Figure 1: Selecting the data type for the new folio.
The Crow Extended model is selected so the analysis can take the failure mode information into account. Then the data is entered one system at a time. The failure times for System 9 (selected in the Systems panel) are shown next.
Figure 2: Data set entered in the standard folio.
Before the data can be analyzed, an effective factor must be entered for each BD mode. It is estimated that 40% of the failure intensity of each BD mode will be removed after the delayed fix is implemented, so a fixed factor of 0.4 is used for all the modes.
Figure 3: Effectiveness Factor window with a constant factor of 0.4 entered.
After analyzing the data, the resulting beta of 2.3829 is clearly greater than 1 and therefore violates the beta = 1 assumption, as shown next. (The assumption is shown on the Beta (hyp) line and assumed value is shown in red to indicate the the assumption is invalid. The calculated beta is shown on the Beta line.)

However, the confidence bounds on beta also must be checked to see if they include 1. This can be done with the Quick Parameter Estimator, as shown next. The results show that the 90% lower one-sided confidence bound is still higher than 1. Therefore, the assumption associated with the Crow Extended model is not valid, and the model cannot be applied if the data set is entered as Fielded Repairable data.
Figure 4: QCP showing that the bounds on beta do not include 1.
However, this assumption may not be violated if the data set is considered from a fleet perspective. To this end, the data set is automatically transferred to a new data sheet in the folio configured for the Repairable Fleet data type.
When the analysis is performed from a fleet perspective, a constant interval of 8,000 hours is chosen for grouping the data.

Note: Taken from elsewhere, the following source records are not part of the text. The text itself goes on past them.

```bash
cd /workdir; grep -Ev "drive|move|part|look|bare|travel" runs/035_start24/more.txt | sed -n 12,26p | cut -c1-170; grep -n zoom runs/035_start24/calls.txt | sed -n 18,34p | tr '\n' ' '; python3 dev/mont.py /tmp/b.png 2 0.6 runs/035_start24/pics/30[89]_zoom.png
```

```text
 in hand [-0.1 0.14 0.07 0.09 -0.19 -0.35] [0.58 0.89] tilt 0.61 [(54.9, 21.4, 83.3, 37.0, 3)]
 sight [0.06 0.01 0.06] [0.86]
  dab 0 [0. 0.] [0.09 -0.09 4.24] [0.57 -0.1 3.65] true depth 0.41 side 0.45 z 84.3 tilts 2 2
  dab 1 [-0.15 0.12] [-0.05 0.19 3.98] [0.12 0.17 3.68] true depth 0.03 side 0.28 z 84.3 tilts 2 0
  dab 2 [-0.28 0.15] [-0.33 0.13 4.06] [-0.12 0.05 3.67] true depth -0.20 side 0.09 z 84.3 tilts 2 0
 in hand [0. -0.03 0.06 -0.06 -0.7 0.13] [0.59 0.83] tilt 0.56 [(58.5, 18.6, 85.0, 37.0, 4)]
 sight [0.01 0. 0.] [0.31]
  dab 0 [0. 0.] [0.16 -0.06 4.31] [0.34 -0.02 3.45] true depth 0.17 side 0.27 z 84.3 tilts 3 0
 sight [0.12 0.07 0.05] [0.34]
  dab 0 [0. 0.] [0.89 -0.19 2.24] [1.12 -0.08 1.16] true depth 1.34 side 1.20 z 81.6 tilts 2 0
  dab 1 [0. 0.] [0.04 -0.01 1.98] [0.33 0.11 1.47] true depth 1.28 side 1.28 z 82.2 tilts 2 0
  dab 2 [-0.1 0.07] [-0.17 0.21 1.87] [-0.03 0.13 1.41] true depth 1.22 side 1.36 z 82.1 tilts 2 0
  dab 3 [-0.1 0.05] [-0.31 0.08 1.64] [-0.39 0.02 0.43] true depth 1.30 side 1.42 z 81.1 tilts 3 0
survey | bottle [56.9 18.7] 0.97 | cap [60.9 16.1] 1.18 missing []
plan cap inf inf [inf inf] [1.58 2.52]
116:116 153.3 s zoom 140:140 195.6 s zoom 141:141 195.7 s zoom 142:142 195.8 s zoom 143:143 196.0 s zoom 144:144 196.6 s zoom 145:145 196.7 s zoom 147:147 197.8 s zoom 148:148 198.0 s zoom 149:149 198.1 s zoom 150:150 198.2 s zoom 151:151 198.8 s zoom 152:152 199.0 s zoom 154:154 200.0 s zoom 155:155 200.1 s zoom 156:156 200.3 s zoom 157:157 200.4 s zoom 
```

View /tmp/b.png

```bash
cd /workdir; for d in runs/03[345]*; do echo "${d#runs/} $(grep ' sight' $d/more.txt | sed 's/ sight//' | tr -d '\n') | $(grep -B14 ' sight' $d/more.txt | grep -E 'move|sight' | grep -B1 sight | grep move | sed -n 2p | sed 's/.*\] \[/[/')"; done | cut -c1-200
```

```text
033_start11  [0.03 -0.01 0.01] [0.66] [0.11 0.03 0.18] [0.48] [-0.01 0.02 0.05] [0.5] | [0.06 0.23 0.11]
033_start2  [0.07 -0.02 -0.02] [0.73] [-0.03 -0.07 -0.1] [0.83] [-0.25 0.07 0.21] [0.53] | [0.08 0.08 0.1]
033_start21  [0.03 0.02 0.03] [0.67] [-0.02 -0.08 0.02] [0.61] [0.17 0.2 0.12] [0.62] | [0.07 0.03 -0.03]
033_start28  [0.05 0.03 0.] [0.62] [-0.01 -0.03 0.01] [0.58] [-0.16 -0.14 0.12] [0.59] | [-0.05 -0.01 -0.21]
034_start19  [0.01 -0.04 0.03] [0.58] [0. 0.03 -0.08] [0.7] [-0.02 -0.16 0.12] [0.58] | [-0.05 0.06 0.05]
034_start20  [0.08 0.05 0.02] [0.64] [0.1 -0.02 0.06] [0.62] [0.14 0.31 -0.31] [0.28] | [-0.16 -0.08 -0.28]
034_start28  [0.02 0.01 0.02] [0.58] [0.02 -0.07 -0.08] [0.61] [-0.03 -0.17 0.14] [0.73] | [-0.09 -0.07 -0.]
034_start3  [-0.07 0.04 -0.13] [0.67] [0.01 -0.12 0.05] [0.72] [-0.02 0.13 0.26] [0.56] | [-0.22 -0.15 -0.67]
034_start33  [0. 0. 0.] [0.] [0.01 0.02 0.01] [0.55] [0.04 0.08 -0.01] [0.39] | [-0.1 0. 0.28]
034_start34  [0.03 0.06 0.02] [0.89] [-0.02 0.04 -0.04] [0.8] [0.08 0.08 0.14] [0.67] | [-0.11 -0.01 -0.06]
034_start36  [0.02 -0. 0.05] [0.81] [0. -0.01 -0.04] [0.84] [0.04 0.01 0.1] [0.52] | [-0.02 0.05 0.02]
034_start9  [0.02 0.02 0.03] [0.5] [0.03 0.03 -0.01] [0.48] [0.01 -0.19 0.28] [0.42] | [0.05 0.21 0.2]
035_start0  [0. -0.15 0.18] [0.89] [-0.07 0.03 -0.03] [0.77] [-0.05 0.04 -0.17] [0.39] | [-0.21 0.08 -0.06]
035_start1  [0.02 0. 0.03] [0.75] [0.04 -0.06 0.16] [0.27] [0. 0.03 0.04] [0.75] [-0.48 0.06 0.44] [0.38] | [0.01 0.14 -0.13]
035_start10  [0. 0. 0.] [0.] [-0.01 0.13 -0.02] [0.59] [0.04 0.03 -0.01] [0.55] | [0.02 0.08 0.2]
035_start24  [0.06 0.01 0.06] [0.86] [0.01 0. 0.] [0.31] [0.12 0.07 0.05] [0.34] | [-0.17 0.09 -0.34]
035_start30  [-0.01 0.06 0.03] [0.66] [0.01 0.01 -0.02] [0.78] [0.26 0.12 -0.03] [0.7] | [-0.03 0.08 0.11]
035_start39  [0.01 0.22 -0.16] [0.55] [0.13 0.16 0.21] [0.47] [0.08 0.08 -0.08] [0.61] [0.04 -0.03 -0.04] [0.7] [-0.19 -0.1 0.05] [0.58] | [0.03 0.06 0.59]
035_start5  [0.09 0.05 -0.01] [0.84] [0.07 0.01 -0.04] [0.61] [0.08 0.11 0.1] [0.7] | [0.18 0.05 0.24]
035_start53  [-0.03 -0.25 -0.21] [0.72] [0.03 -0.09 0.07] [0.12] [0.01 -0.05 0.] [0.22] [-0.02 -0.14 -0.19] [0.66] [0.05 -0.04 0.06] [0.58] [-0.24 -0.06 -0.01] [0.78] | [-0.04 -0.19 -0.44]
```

This provides a sufficient number of groups (11) for the analysis. This analysis yields a Beta value of 1.0937, as shown next. The result of the Chi-Sqgoodness-of-fit test also shows a favorable result.

Using the QCP to calculate the parameter bounds as described above, we find that the lower confidence bound on beta is 0.8302, which includes 1. Given this, we can accept the hypothesis that beta = 1. Therefore, the analysis can proceed with the application of the Crow Extended model.
Figure 5: QCP showing that the bounds on beta do include 1.
The resulting Growth Potential MTBF plot is shown next.
Figure 6: Growth Potential MTBF plot showing the demonstrated (blue line) and projected (red point) MTBFs.
The demonstrated MTBF for the fleet is about 2,631 hours. Therefore, based on the current configuration of the system in the fleet, a failure within the fleet is expected to occur once for every 2,630 hours of fleet operation. Given the proposed corrective actions, the fleet MTBF is expected to jump to about 3,387 hours. This jump in the fleet’s MTBF, a 29% improvement over the demonstrated MTBF, is the projected improvement based on the 12 proposed corrective actions.